パニック障害は、ある日突然、何の前触れもなく襲ってくる「パニック発作」で発症する病気です。私達はちょっと慌てた時でも“パニック”という言葉を使いがちですが、この発作はそんな生やさしいものではありません。激しい動悸や息切れ、めまい、吐き気など複数の症状が同時に起こり、死への恐怖感も伴う大変つらいものなのです。症状は通常で30分以内、長い場合でも1時間以内に治まりますが、その後、繰り返し発作が起こるようになります。
数回パニック発作が続くと「また発作が起こるのでは…」という不安が高まり、生活にも支障を来たすようになります。こうした発作への強い不安感を「予期不安」と呼びますが、この症状とパニック発作、2つから成り立つのがパニック障害です。

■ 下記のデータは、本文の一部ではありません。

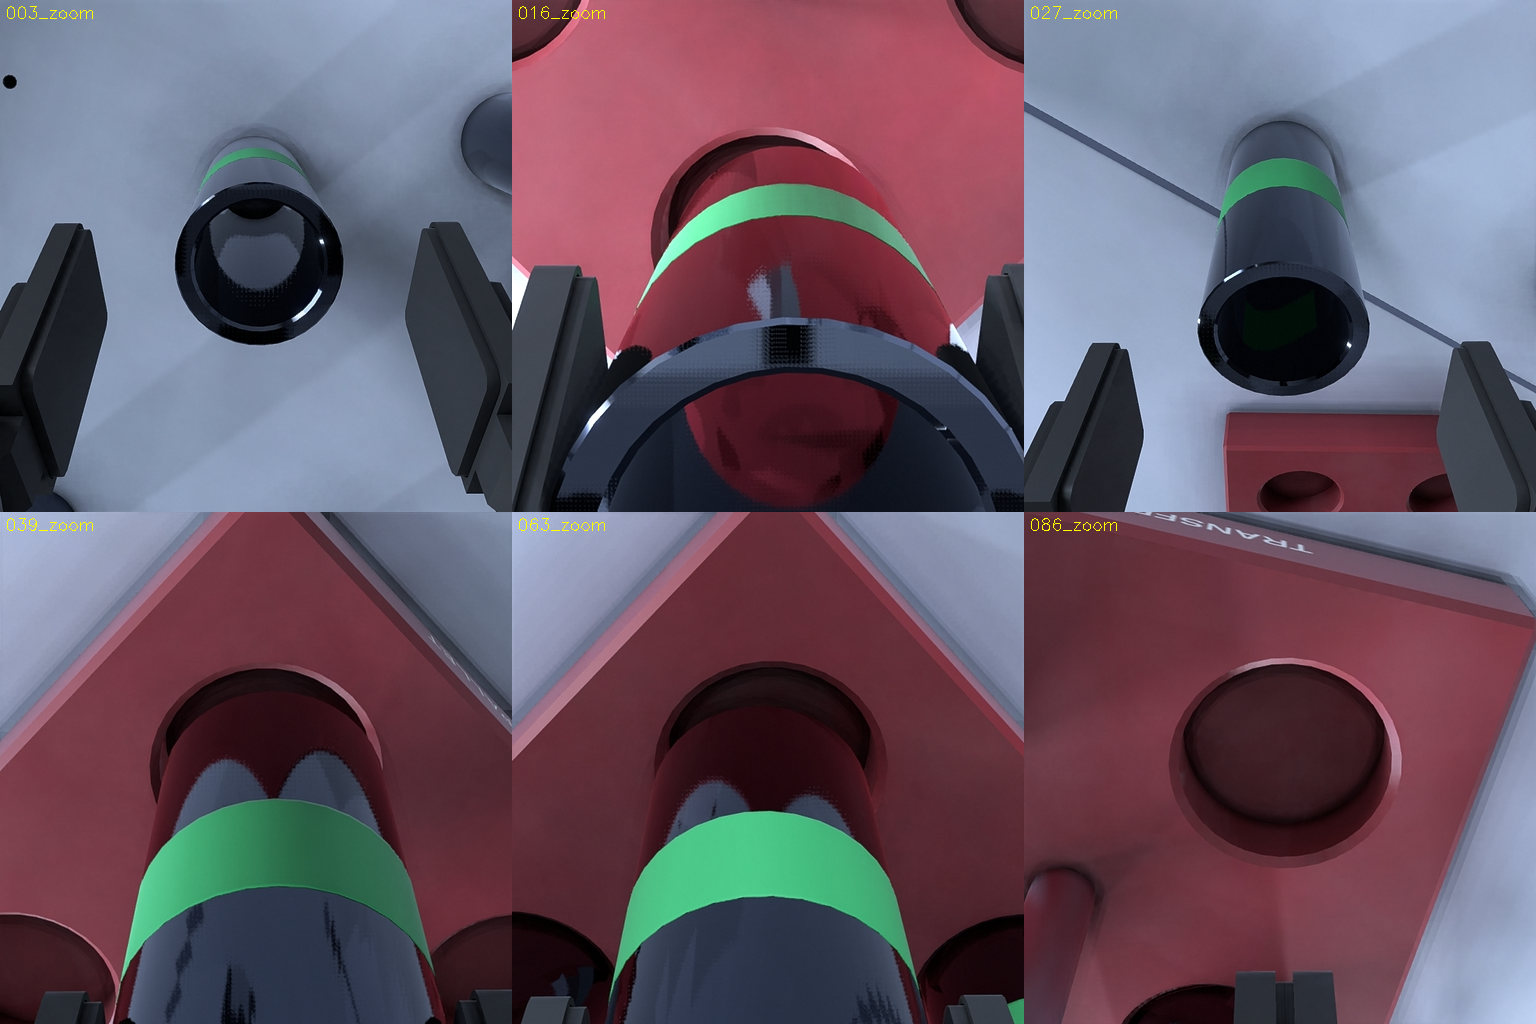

予期不安がさらに強まると、発作が起こりそうな場所や状況に不安を感じる「広場恐怖」や、そうした場を避けようとする「回避行動」の併発を招くようになり、日常生活の中に“できないこと”が増えていきます。結果、家にひきこもりがちになり、うつ状態に陥ってしまうケースも少なくありません。
症状を複雑化させないために大切なのが、早期発見と早期治療。それには早い段階で病院へ行き、該当する「科」で診療を受けることが重要になります。パニック発作を経験すると、大抵の人が動悸や息切れなどの症状から内科や循環器科を受診しますが、パニック障害の原因は身体の異常ではないため、心電図や呼吸機能、血圧などの検査を受けても、結果は「異常なし」。このように受診する「科」が違ったために原因が分からず、不安なままパニック発作を繰り返して症状を悪化させてしまうケースはとても多いのです。もし、あなたが下の「パニック発作の症状」にあるような症状に襲われ、内科などで「異常なし」という診断を受けたなら、一度、精神神経科や心療内科を受診してみて下さい。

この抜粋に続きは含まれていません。